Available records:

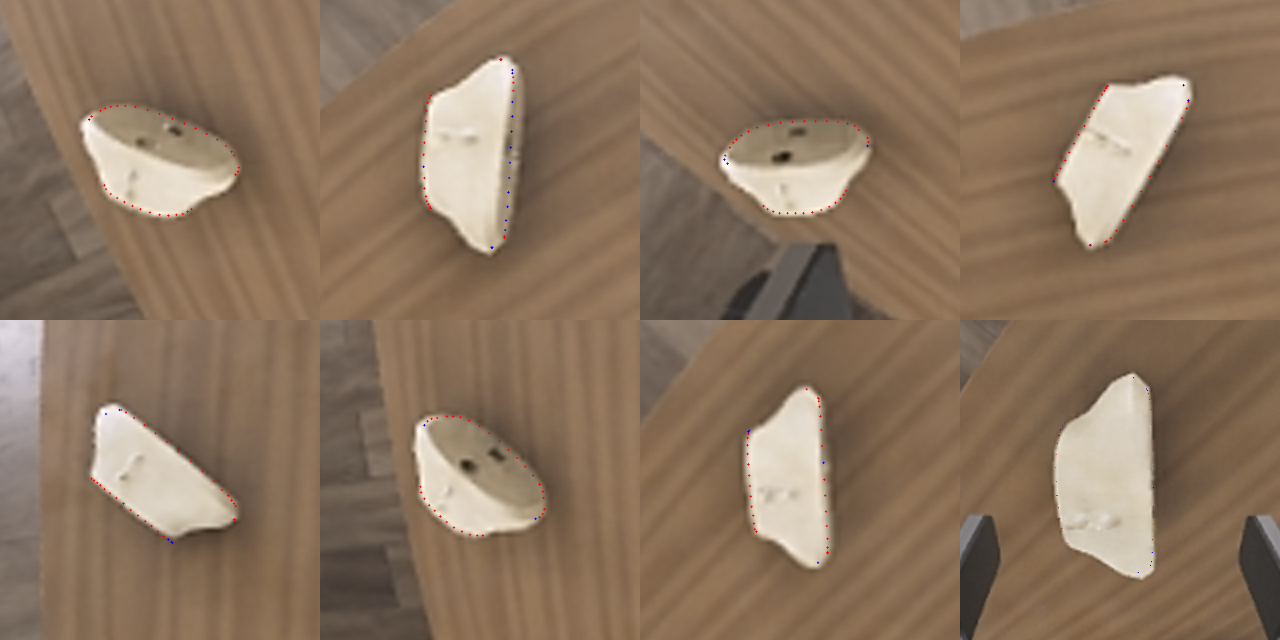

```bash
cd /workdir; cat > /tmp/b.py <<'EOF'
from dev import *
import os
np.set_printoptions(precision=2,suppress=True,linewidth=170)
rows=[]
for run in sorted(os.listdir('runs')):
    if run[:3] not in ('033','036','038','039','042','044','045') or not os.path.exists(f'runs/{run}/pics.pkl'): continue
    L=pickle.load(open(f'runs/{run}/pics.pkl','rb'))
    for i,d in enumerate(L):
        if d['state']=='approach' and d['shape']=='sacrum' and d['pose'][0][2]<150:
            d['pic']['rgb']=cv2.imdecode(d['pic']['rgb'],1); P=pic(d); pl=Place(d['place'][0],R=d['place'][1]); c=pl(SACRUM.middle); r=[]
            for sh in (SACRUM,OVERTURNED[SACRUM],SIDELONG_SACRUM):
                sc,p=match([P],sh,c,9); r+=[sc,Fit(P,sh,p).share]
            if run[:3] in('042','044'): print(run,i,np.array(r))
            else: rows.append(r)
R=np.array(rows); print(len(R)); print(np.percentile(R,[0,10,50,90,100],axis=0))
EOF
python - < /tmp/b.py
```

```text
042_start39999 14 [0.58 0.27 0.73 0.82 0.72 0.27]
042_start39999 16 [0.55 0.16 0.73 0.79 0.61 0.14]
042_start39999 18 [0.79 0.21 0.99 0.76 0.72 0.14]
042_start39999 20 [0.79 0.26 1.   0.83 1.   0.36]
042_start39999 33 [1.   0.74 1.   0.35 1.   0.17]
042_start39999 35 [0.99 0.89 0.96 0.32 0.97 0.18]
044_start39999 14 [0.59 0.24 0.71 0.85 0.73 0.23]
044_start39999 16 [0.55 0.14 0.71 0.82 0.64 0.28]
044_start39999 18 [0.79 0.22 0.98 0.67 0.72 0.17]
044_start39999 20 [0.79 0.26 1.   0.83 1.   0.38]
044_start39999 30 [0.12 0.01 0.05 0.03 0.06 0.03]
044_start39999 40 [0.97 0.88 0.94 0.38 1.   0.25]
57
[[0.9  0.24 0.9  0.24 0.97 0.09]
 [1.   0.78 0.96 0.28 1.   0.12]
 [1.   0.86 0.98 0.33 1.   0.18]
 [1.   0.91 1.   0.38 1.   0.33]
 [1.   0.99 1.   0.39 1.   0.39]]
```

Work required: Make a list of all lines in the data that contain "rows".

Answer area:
rows=[]
            else: rows.append(r)
R=np.array(rows); print(len(R)); print(np.percentile(R,[0,10,50,90,100],axis=0))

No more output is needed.